An estimated 750,000 Israelis have taken to the streets in one of Israel’s biggest-ever protests as they demanded that the government of Prime Minister Benjamin Netanyahu strike a deal to free remaining captives in Gaza.

The record number of demonstrators comes a week after the Israeli Army announced it had recovered the bodies of six captives from a tunnel in southern Gaza.

Family members of Israeli captives and groups representing them blame Israeli Prime Minister Netanyahu and his government for failing to secure a truce deal that would secure their release.

More than 100 captives still remain in Gaza, but about one-third of them are believed to be dead, according to the Israeli military. A total of 105 captives were released by Hamas in exchange for 240 Palestinian prisoners held in Israeli prisons as part of a deal in November.

The Palestinians fighters led by Hamas took about 240 people captive in the wake of attack in southern Israel on October 7. At least 1,139 people were killed in the attack.

Since then Israel has killed more than 40,000 Palestinians in Gaza and destroyed vast swaths of the coastal enclave in a campaign that has caused global condemnation. Israel has also killed more than 600 people in the occupied West Bank and detained nearly 10,000 Palestinians.

Record number of protesters

Organisers say 500,000 people attended rallies in Tel Aviv, and 250,000 others joined rallies in towns elsewhere in the country.

Al Jazeera’s Hamdah Salhut reporting from Amman, Jordan, because the channel has been banned from Israel by the government, said most demonstrators say they will continue to protest until the government hears their demands and changes its policy.

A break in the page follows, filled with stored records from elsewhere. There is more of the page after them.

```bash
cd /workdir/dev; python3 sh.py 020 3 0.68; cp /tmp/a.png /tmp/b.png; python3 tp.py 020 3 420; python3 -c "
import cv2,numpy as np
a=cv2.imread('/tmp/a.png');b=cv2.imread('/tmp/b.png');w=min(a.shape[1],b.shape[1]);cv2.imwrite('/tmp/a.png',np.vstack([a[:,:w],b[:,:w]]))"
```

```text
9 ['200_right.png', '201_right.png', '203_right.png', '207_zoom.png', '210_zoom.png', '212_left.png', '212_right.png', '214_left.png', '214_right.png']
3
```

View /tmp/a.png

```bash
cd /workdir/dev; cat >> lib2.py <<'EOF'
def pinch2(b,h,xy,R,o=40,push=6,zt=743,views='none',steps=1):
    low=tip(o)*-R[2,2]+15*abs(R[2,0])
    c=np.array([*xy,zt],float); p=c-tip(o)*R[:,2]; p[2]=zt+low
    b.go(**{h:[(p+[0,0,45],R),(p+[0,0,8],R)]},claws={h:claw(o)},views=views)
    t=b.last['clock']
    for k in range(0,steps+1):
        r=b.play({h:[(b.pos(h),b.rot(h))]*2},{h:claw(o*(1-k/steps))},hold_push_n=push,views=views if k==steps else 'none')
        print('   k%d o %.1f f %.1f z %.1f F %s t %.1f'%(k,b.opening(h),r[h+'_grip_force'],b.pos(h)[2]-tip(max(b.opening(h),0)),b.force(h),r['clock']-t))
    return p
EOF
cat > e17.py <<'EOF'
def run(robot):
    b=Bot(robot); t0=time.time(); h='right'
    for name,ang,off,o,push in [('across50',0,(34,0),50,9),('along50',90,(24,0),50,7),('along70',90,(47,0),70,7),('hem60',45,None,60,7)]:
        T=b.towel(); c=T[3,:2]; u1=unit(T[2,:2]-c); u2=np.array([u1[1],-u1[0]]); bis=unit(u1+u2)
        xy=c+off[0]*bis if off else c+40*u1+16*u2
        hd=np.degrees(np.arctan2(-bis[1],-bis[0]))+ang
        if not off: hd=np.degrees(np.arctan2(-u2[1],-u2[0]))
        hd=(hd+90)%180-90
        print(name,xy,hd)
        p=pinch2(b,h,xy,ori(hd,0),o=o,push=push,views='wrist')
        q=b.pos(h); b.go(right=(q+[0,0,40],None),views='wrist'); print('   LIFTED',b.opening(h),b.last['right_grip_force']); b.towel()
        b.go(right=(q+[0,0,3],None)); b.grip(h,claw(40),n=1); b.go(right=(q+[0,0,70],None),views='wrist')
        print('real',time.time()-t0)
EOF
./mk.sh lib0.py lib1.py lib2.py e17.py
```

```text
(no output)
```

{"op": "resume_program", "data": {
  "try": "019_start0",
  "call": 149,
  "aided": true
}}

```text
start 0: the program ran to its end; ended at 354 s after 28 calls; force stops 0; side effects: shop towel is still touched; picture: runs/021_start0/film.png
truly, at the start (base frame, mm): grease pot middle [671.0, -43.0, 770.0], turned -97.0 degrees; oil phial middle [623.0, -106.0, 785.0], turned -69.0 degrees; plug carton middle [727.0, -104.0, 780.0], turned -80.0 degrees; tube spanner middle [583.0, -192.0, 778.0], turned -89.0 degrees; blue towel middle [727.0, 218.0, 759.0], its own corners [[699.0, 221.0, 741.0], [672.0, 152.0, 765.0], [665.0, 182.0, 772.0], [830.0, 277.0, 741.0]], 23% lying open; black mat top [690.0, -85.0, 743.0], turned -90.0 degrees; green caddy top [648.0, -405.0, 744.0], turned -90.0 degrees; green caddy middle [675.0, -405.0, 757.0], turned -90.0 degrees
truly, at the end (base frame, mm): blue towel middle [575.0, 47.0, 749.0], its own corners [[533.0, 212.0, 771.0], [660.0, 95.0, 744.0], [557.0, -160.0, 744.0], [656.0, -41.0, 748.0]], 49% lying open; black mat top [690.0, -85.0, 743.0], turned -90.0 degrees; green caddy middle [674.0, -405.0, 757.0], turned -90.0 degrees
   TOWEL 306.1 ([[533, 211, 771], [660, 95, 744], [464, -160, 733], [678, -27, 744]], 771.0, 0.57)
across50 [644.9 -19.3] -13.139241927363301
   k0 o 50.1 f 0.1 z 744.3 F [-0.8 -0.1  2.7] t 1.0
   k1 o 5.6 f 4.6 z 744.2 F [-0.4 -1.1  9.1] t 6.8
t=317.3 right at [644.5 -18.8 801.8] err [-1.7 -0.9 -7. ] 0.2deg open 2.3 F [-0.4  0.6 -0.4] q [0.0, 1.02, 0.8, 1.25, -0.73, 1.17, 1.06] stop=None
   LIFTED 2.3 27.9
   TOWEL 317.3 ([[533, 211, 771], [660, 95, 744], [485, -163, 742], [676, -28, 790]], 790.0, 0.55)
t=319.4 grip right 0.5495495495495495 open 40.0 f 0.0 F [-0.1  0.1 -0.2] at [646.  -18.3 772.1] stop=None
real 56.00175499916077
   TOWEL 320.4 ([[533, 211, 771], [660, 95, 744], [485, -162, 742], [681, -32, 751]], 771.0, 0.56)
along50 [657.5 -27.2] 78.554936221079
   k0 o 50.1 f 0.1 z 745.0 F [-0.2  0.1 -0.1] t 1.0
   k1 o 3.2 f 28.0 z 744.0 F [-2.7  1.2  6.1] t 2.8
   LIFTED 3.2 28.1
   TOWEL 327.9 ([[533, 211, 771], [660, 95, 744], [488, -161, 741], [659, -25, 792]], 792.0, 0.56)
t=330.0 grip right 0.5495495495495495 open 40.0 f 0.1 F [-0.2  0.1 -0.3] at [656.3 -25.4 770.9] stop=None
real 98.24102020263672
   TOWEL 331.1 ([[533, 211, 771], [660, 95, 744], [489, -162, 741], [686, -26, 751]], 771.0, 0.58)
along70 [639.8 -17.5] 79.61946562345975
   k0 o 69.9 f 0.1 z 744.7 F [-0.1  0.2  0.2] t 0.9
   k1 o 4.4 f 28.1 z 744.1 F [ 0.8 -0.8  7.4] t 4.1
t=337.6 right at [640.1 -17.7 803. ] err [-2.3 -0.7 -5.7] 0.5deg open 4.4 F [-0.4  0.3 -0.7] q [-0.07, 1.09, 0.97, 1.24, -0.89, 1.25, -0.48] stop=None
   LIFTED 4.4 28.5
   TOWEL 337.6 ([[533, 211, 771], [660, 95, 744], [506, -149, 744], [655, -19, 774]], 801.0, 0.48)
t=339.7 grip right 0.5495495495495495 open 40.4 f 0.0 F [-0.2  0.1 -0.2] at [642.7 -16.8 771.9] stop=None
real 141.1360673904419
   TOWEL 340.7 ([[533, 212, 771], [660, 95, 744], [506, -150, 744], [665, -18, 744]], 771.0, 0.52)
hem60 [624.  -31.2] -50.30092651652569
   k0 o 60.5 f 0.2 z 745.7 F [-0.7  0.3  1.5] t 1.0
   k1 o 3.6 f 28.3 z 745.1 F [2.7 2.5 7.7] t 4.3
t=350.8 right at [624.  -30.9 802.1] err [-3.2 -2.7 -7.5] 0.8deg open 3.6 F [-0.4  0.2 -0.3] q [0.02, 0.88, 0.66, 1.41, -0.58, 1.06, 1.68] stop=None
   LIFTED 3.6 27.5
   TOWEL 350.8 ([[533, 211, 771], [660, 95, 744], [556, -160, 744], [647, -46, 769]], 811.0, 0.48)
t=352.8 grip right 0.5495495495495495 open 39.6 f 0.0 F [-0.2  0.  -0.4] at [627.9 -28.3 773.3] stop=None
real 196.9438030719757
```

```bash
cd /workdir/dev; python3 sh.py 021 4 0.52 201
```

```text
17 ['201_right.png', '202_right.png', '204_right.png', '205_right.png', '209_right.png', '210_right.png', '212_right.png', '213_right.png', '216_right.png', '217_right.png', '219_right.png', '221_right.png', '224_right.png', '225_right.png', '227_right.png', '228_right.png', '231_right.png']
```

“The consecutive demonstrations over the last week saw unprecedented crowds, but Netanyahu maintains that military pressure is still the main way to bring the remaining captives back home, and a deal to bring about their release is still nowhere in sight,” Salhut reported.

Danielle Aloni, a released captive, spoke at the rally in Tel Aviv on Saturday night and said, “Mr Prime Minister, a few days ago, in front of the families of the captives and said, sorry that we’re not able to bring them back alive. But what kind of forgiveness is that if you do not intend to change your ways?” before adding, “We will not forgive”.

Libby Lenkinski, vice president for public engagement at the New Israel Fund, says that increasing numbers of Israelis recognise that a lasting ceasefire is the only way that can be achieved.

According to data from the Armed Conflict Location and Event Data Project (ACLED), there have been an average of 113 protests across Israel per month since October last year.

“There were groups of protesters calling for a ceasefire as early as November and December [last year], and I think that number has been growing in a pretty steady way,” Lenkinski told Al Jazeera in an interview from New York.

She said the number of protesters had “grown pretty dramatically in the past week”, with an increasing number of Israelis protesting now understanding that a ceasefire is actually the only way that the captives will return to Israel.

“I think that’s now a pretty common understanding among protesters. You do see a rising number of Israelis wanting this to end whether they are in the streets or not,” she said.